Saturday, May 22, 2010

May 20th 6:26 pm

Removing the mass was a relatively minor operation. The next week was preparing for the next phase much different from the first. Spreading, it would enter into the lymph glands and nodes that were on the front side of the spine.

A twelve-hour operation with two teams and an incision starting just below the heart traveling down, five inches past the navel.

Waking up there was white light, desert mouth and intense pain. There was no liquid they would give. Morphine slowly cascaded from shoulders to arms. ed Unable to raise my head, a hand investigated the incision, there seemed to be a harden cast covering the entire abdomen.

There was a stomach pump, it seems the intestines do not like to be touched by human hands and so they cease to function. It was expected, nothing to worry about. Until the days had passed longer than they wished.

Patience worn off. They pulled the tube and started feeding me. My parents had stayed in the two-bed room. Other patients would come and go on the other side of the drawn curtain. At night dad slept in a chair by the bed and mom down the hall in a waiting room. It was a time they could go home and get some sleep.

There was pain I told the nurses, only gas they said. Eat and you will feel better. When it was vomited up, they came in with a narcotic cocktail that I have no words to describe. The cascade came as it usually did, but with much more intensity. It had been maybe three weeks and I looked like death warmed over, with the cocktail there was total peace and calm.

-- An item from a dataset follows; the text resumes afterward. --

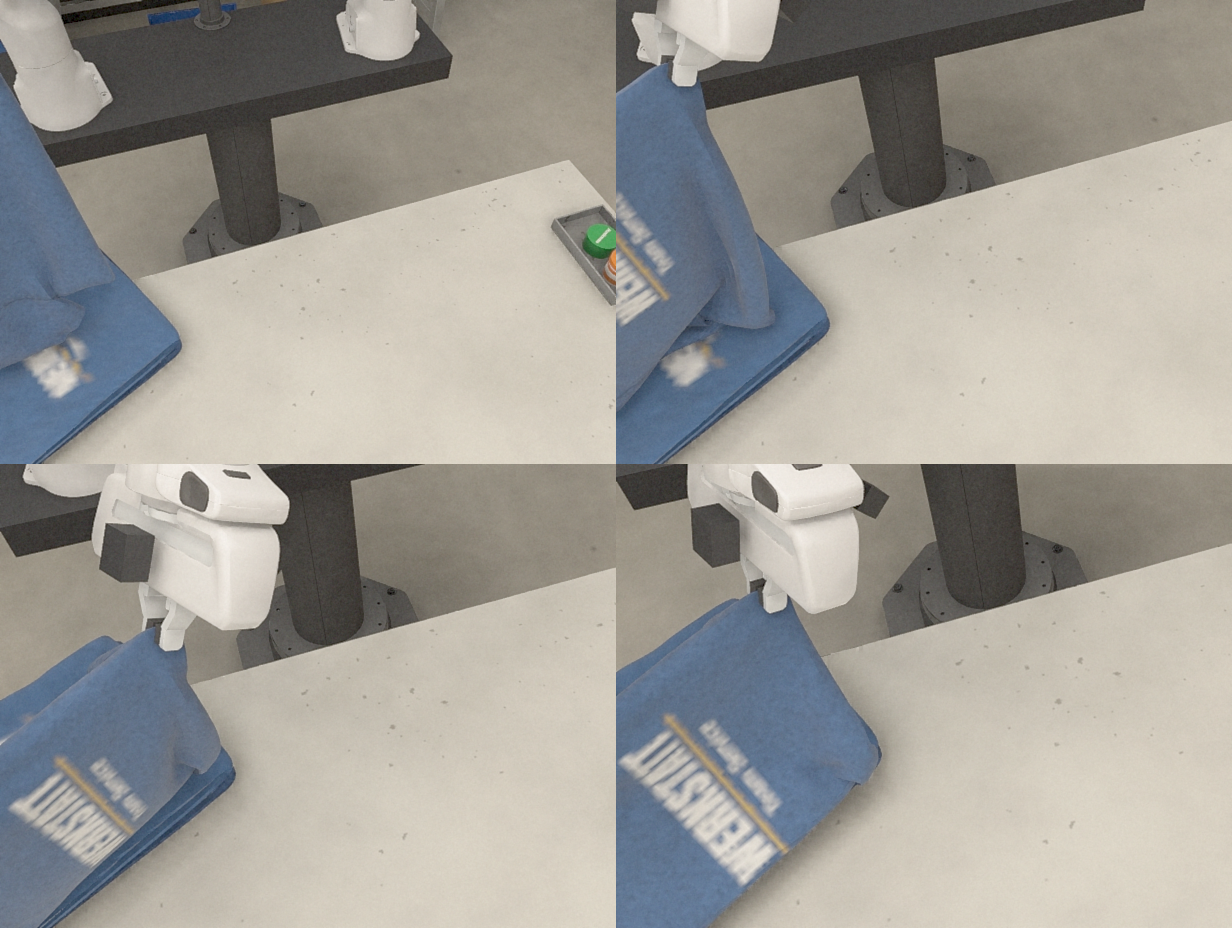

My mother had told me, when she was bleeding profusely during one of her miscarriages and had lost so much blood she was unable to move. “If the building was to burn there was nothing I could do”, she said. Completely helpless. And so it was.

In the days to come, there was muffled talk in the hallway. They may have to go back in.

But yet it was not to be.

Just short of a month I was driven home. Before my weight was 140, leaving it was 115, arms blue and black from blood draws and the steel IV needles they don’t use today.

The cancer was not to show it’s face again, but as the years began to blend into one another it became self evident that I would never have a child of my own.